I sat in silence after Dixon left, my hand hovering over my cell phone. I began to dial Sampson and then hung up before the call connected.
Do I ask him if he’s beheaded any vampires lately?
I almost lost my lunch when the phone rang on its own.
“Sophie Lawson?” I asked into the receiver.

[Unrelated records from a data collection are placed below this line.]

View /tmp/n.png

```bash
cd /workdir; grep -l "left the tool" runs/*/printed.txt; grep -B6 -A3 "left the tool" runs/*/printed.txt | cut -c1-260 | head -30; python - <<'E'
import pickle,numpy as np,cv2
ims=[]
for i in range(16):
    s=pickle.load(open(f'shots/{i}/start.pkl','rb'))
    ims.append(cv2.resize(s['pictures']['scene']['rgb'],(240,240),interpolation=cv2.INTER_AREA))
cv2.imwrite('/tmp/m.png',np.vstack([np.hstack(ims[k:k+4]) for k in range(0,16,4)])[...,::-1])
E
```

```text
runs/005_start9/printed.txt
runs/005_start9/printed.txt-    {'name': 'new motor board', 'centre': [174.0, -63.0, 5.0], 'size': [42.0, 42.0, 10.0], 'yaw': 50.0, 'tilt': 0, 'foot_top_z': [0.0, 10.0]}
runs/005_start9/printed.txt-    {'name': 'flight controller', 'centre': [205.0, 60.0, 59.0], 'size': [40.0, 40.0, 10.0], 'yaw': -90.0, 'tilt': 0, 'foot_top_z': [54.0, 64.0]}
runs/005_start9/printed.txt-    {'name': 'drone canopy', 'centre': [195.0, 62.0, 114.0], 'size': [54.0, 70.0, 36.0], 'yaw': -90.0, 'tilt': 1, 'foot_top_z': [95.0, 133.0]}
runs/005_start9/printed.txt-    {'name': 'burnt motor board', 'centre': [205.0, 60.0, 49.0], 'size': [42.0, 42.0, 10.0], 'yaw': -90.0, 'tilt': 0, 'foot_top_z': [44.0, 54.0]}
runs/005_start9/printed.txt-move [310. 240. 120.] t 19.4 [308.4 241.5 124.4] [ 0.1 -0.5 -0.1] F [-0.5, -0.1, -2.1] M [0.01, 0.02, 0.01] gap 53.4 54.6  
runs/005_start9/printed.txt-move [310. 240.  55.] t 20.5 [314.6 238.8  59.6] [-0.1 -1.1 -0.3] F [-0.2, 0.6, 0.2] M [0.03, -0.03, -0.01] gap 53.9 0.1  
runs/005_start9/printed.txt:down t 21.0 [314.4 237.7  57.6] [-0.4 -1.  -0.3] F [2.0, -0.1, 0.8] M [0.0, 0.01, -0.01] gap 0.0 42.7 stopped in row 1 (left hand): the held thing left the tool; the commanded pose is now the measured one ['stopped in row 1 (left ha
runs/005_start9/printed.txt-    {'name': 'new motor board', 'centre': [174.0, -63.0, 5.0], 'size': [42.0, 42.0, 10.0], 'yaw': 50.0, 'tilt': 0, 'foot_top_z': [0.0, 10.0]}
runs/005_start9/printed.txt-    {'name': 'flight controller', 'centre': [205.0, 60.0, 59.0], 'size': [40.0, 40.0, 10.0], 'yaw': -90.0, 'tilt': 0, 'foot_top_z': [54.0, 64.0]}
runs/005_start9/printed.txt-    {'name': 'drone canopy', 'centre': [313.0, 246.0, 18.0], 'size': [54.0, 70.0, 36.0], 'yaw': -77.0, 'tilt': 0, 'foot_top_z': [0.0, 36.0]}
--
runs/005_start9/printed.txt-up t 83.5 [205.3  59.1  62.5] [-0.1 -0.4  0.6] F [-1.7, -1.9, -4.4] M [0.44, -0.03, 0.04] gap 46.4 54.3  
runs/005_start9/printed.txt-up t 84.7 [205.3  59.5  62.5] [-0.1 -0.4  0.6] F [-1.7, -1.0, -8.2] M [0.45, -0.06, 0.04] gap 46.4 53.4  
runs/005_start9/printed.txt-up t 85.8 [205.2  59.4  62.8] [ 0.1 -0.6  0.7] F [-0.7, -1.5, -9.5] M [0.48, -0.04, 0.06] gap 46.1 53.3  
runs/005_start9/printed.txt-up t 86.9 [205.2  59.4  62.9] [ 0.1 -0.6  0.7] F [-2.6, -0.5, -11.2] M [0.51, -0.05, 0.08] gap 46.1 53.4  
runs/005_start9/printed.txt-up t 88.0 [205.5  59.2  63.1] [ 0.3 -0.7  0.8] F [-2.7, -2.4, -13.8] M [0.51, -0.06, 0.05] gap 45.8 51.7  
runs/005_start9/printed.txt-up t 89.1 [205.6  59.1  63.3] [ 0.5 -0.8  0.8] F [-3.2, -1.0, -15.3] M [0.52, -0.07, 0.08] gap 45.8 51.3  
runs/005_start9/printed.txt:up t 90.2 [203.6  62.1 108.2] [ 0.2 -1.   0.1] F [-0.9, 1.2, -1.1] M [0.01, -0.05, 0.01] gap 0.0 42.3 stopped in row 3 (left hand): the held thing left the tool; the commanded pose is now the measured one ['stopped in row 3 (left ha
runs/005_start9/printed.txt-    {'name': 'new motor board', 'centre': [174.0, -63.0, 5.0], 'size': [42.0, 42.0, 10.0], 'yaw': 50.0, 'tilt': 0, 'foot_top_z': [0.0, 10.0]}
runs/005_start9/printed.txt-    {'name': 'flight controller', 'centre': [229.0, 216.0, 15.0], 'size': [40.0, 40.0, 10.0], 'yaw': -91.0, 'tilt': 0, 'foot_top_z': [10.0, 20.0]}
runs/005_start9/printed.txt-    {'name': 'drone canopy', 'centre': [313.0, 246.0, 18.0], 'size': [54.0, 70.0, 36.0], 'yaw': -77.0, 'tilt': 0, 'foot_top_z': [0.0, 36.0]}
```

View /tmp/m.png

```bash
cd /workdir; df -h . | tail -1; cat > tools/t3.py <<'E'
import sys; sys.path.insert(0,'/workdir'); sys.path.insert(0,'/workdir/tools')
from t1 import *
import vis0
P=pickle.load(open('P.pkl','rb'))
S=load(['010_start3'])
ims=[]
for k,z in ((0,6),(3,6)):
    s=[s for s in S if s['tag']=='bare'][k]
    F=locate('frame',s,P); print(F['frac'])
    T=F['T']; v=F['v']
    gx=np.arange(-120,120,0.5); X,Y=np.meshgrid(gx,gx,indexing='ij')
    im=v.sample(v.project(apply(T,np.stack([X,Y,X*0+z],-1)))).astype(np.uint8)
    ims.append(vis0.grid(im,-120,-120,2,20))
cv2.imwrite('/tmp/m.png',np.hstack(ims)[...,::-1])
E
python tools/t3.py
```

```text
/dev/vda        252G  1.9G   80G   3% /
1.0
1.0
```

“I’m bored,” Nina whined on her end.
“Well, play a board game or something. What’s Sampson doing?”
“He’s not here.”
“Well, where did he go?”
I heard Nina blow out an annoyed sigh. “I don’t know, Soph. He wouldn’t take his leash. Can’t you come home?”
“Nina, I’m working.”
“What am I supposed to do here?” She stretched out every word to emphasize her all-encompassing boredom.
“Go for a walk,” I said.
“I’ll die!”
“Risk it.”
I hung up and tried my best to focus on the work in front of me, but my thoughts kept creeping back to Sampson, to Alex, to the mercury gradually rising on my Internet weather tracker. A bead of sweat rolled from between my breasts to my belly button and I sighed, making a mental note to check property rates in Antarctica.
By 1 PM I had highlighted the same papers over and over, and my olfactory senses closed in on themselves when Steve, a troll, appeared in my doorway. At barely three feet tall Steve has the ego of a much taller man and the stench of a rancid hunk of blue cheese smeared on a decomposing cow.
And also, he’s in love with me.
“Steve needed to check in on his woman,” Steve told me, his little troll legs bobbing two feet from the ground.
“I’m not your woman, Steve.”
“Sophie will be Steve’s woman,” Steve reported, undeterred. “It is very hot outside. Sophie makes Steve’s temperature rise.” He waggled his bushy caterpillar eyebrows, grinning at me with a mouth full of yellow snaggle-teeth.
“What do you want, Steve?”
“Steve has some information that Sophie might find useful.”
I stiffened and surreptitiously moved my scented candle closer to my face. “Oh yeah, what’s that?”
“Might Sophie enjoy a cold drink?” Steve waved an icy bottle of water in front of me, his grey hand gripping it tightly.
“What’s the information, Steve?”
“Drink?”
I pinched the bridge of my nose. “Sure.”
Steve unscrewed the cap and pressed the bottle to his mouth. I watched his lips part and his narrow knife of a tongue dip into the water. He took a long drink, then held the bottle out to me. “Lovers share everything.”
“So share.”
“Steve saw you at the crime scene.”
My ears pricked. “On Sutro Point?”
He nodded.
“And?”
“And Steve saw the werewolf hunter.”
I crossed my arms, growing annoyed. “So did I. So did Alex.”
Steve thumbed his own chest. “Steve knows why she was there. Steve and Feng made small talk.”
I cocked my head. “You and Feng made small talk? She doesn’t seem the warm and fuzzy, sharing-small-talk type.”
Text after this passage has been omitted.